Coatomer coated (COPI) vesicles play a pivotal role for multiple membrane trafficking steps throughout the eukaryotic cell. Our focus is on betaCOP, one of the most well known components of the COPI multi-protein complex. Amino acid differences in betaCOP may dictate functional divergence across species during the course of evolution, especially with regards to the evolutionary pressures on obligate intracellular parasites. A bioinformatic analysis of betaCOP amino acid sequences was conducted for 49 eukaryotic species. Cloning and sequence analysis of the Toxoplasma gondii betaCOP homologue revealed several amino acid insertions unique to T. gondii and one C-terminal insertion that is unique to apicomplexan parasites. These findings led us to investigate the possibility that betaCOP experienced functional divergence during the course of its evolution. Bayesian phylogenetic analysis revealed a tree consistent with pan eukaryote distribution and long-branch lengths were observed among the apicomplexans.
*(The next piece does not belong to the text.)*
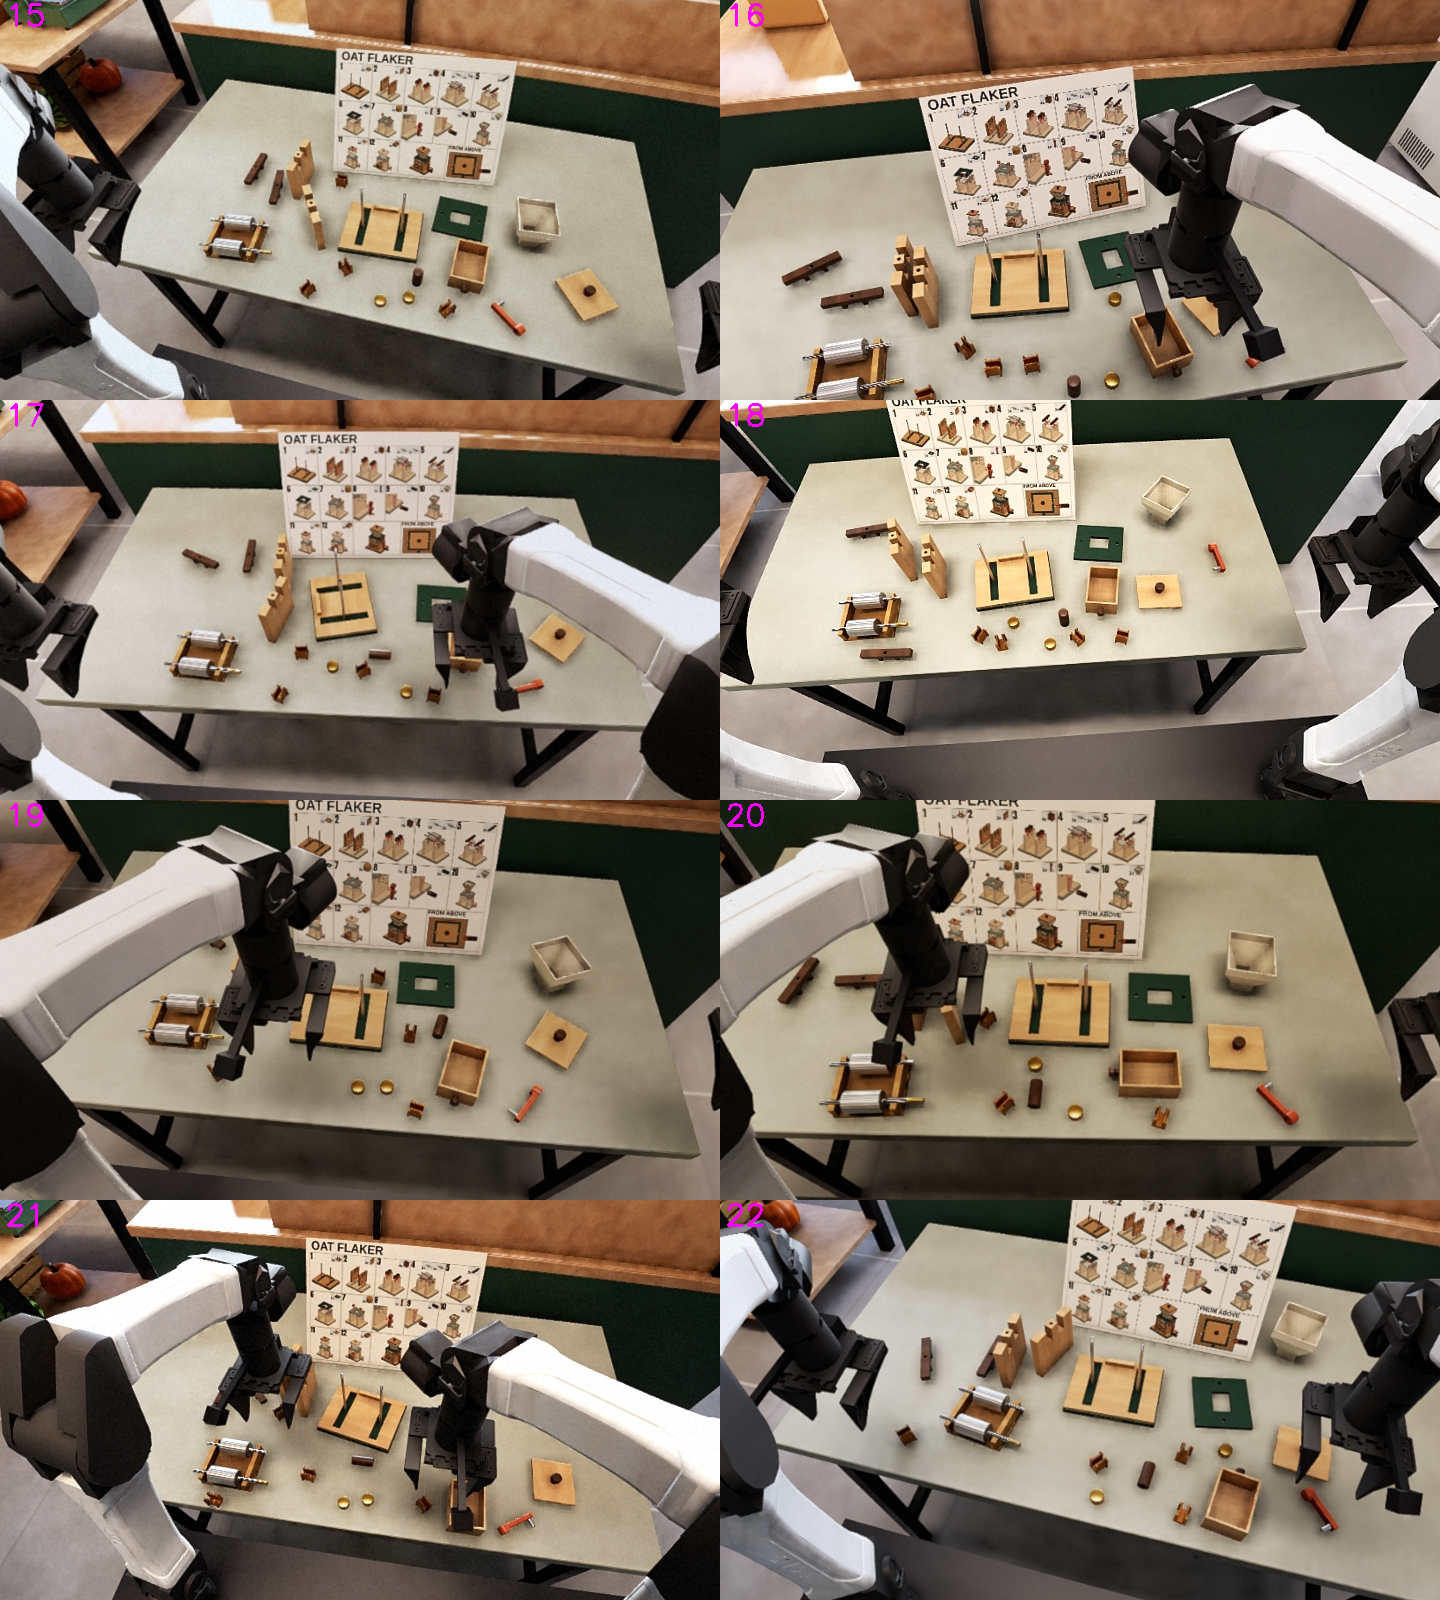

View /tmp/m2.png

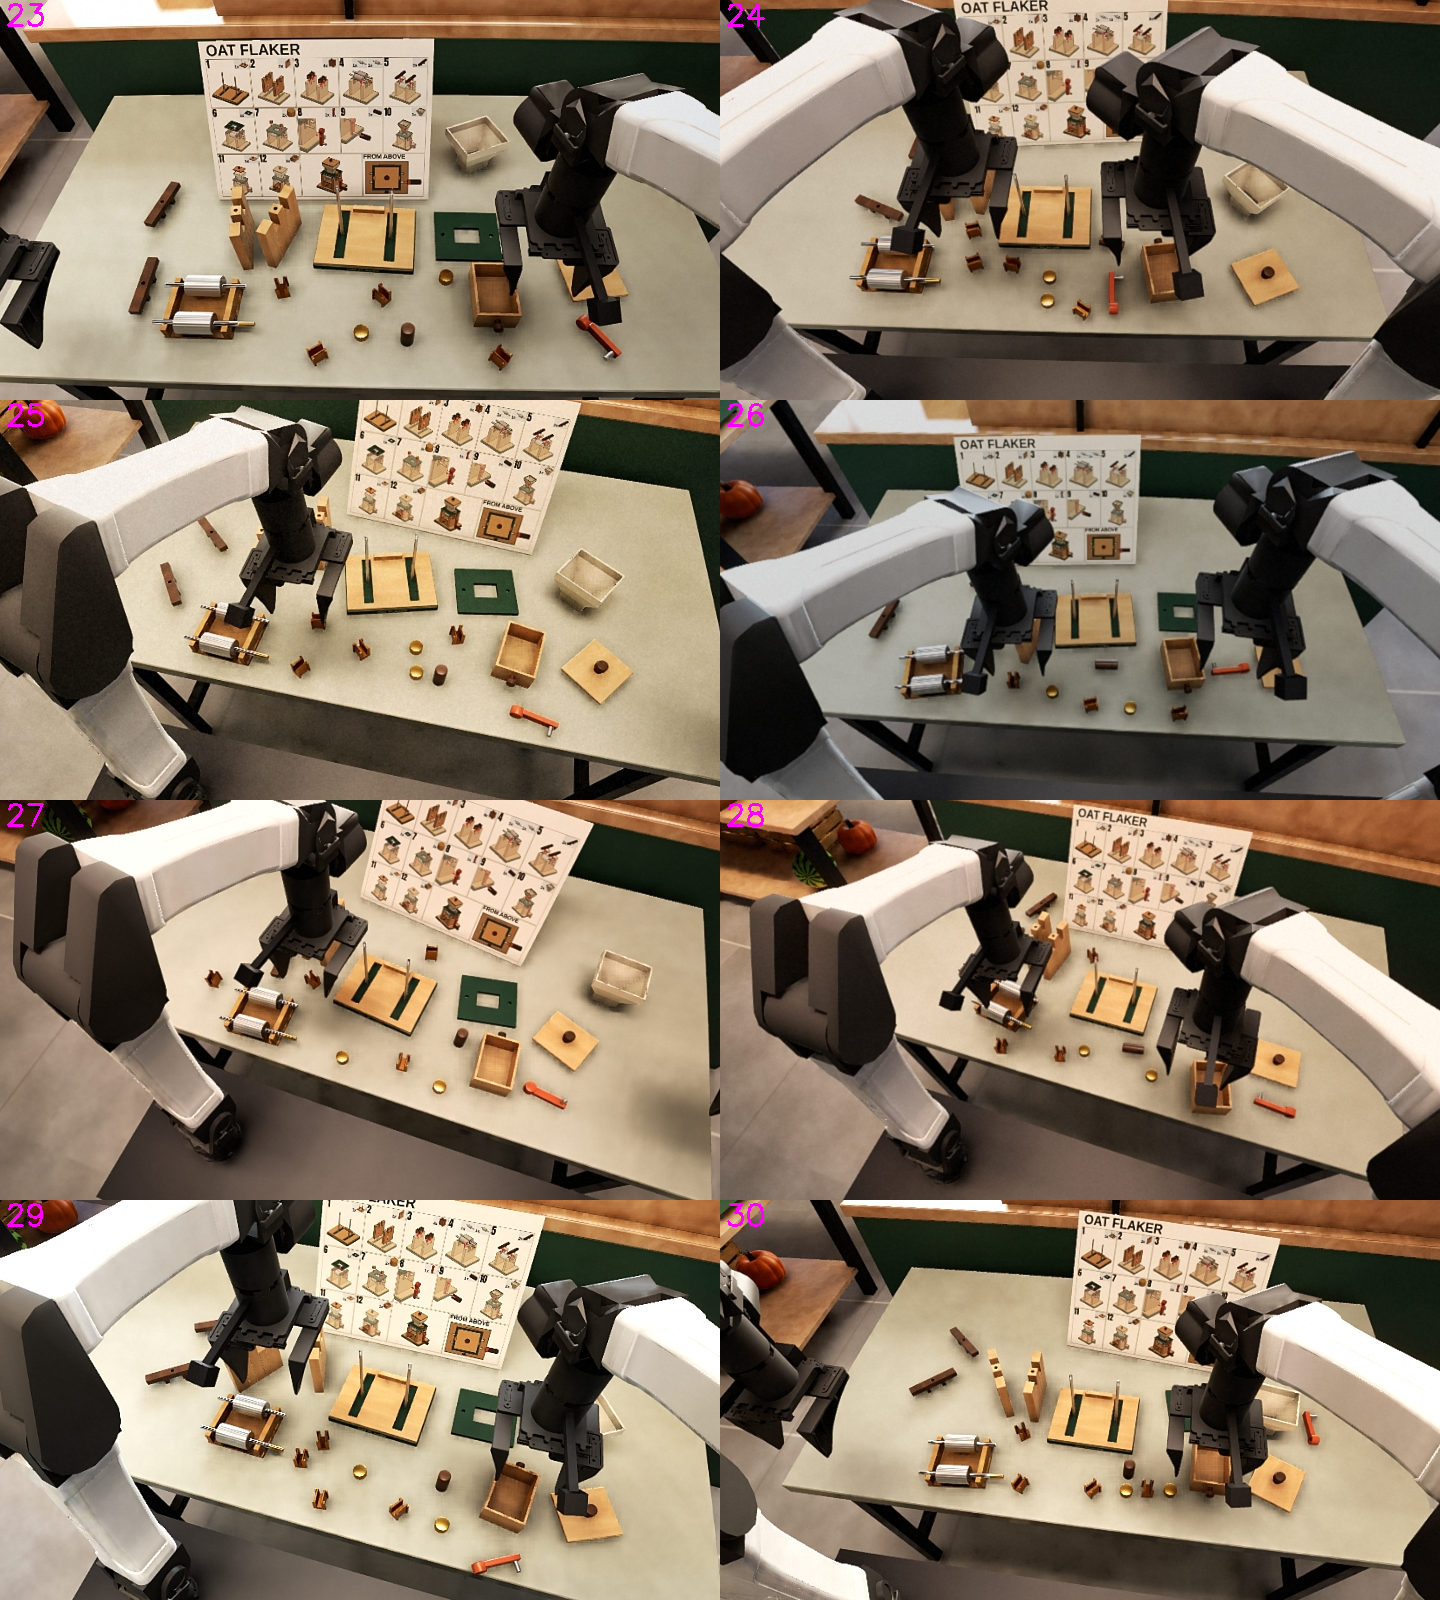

Further analysis revealed that kinetoplast betaCOP underwent the most amount of change, leading to perhaps an overall change of function. In comparison, T. gondii exhibited subtle yet specific amino acid changes. The amino acid substitutions did not occur in the same places as other lineages, suggesting that TgbetaCOP has a role specific to the apicomplexans. Our work identifies 48 residues that are likely to be functionally important when comparing apicomplexan, kinetoplastid, and fungal betaCOP.
PMID: 17485226 [PubMed - as supplied by publisher]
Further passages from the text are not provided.